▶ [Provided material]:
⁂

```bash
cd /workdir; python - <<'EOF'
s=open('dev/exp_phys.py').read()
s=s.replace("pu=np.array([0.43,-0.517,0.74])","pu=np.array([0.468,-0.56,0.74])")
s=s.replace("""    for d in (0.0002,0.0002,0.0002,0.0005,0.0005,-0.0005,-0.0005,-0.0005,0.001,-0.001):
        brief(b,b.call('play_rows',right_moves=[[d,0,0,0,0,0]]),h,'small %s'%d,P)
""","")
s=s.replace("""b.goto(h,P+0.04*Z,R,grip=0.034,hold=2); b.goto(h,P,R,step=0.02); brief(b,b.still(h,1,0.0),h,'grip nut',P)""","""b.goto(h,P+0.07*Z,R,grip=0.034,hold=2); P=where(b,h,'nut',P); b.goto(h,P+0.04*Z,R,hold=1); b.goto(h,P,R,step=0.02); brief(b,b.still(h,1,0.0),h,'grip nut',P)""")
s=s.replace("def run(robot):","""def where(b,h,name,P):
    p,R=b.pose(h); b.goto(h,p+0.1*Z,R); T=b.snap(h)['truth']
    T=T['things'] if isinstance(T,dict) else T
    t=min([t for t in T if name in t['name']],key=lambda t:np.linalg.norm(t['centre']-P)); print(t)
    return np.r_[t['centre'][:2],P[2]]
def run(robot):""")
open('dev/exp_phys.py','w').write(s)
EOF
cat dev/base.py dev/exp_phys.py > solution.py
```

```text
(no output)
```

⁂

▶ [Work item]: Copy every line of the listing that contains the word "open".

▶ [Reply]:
s=open('dev/exp_phys.py').read()
open('dev/exp_phys.py','w').write(s)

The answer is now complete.